Он только глаза прикрыл.

— Не мешай, — сказал. — Молчи.

Девушка нерешительно переминалась с ноги на ногу. Все главное она уже сказала… А он что в ответ? «Не мешай»? Маритха не ждала, что будет так просто. Может, он на самом деле ее не звал?

Так что же, идти обратно? Девушка оглянулась на камень, что недавно обошла. А после куда? Не очень-то дорога помнится. Запросто можно заблудиться. Надо бы его спросить, чтобы указал. А он молчать велел. Что же делать?

Подождать надо, решила Маритха, пока Темный говорить не захочет. Он же ее не прогонял, просто велел быть потише. Ночь длинная, а терпенья у нее хоть отбавляй, придумывала девушка, в тот же час внимая чарующей дрожи струн. Никогда не знала, что можно извлечь такое из простого муштара. Как его мощь нельзя равнять с мощью простого человека, так и силу этих звуков нельзя равнять с тем, что она слышала прежде.

«Он мог бы стать Великим песенником», — так говорил Раванга. Что там еще… А, он еще сказал, что, на беду, Ведатель посильнее песенника оказался. Как жалко!

— Не жалей понапрасну, — расслабленно, почти нараспев, отозвался Темный. Глаз он так и не открыл. — Просто слушай. Если хочешь. Или иди.

— Я немножко послушаю, хорошо? — пролепетала Маритха, опускаясь на землю.

Главное она уже сказала, и он не уронил ни слова против. Кажется, он ничуть не рассердился… Тангар спит мертвым сном, а ей до утра не заснуть и ворочаться без конца. И дорогу бы надо разузнать… Да и послушать интересно. Почему бы не послушать? А потом она уйдет. Расспросит про обратный путь и вернется. Успеется.

Маритха не могла уйти сейчас, необыкновенные звуки его муштара крепко держали ее в своих когтях. Потому что пустошь раздвинулась невообразимо, до самого края мира.
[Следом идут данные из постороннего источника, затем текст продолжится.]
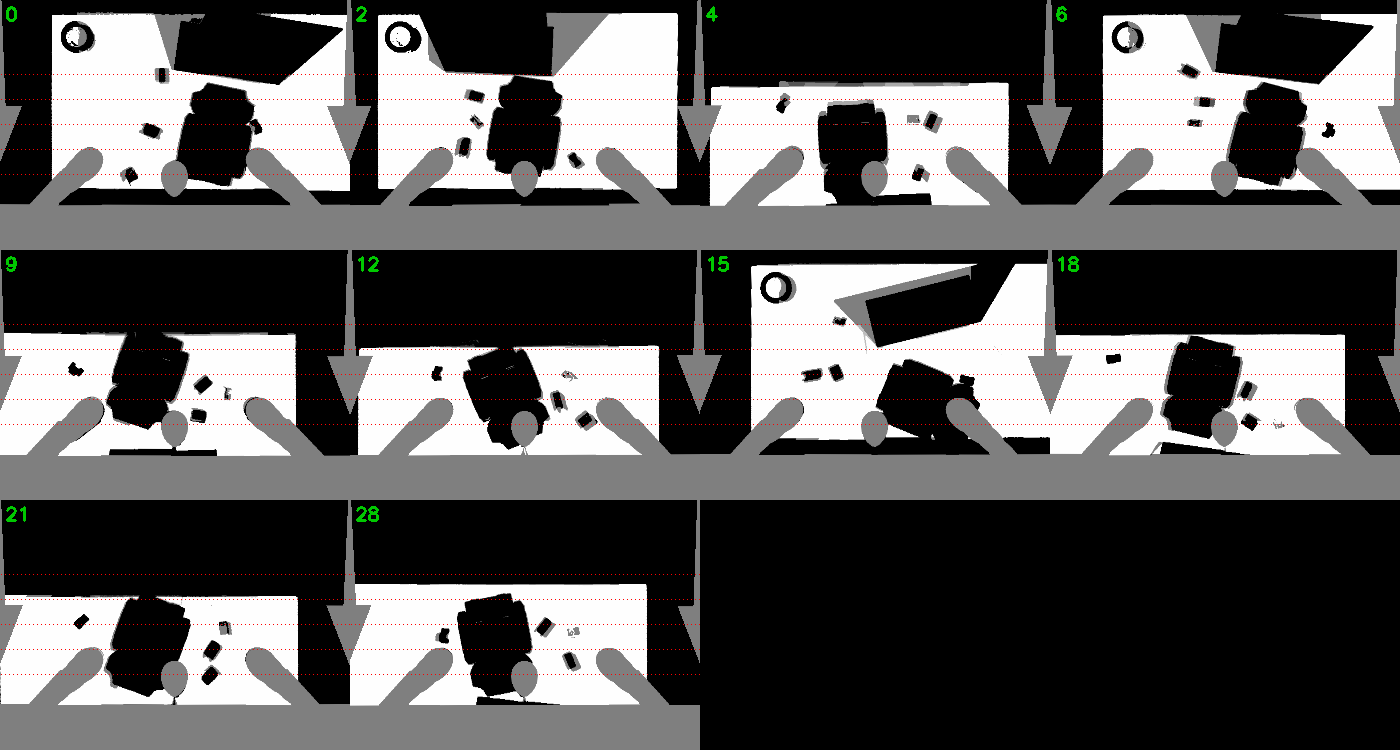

Потому что воздух потерял свою унылую стылость и стал таким звонким, податливым, мягким на ощупь! Потому что обычный страх в ее сердце сменился сладкой дрожью, и в грудь хлынула незнакомая прежде легкость. Как будто не было и нет никаких забот. Как будто она, Маритха, может все. Почти как он. Как будто она обрела ту же мощь.

Оказывается, сила так легка… легче песчинки, что уносит ветер… и больше самой неистовой бури над пустошью. Она обвилась вокруг сердца Маритхи, свежая и прохладная, и успокоила страхи и волнения. Все внутри стихло, точно замолчало, остановилось. В этот миг слилось то, что было и что будет. Некуда было спешить, не о чем вспоминать, потому что прямо перед ней лежала вечность.

Несколько раз Маритха возвращалась краешком разума в пустошь, но поток опять накрывал ее и нес, менялся лишь привкус обретенной мощи. Это не покой, о котором она так мечтала, но в этой буре намного больше покоя, чем во всей ее нескладной жизни.

Так хочется тут остаться… Пускай и не навсегда…

Почему, спросила у нее вечность. Почему не навсегда? У вечности его голос…

Не знаю… Тут легко… Тут спокойно… Тут все начинается и заканчивается… Тут чистый свет и слышно свою Нить…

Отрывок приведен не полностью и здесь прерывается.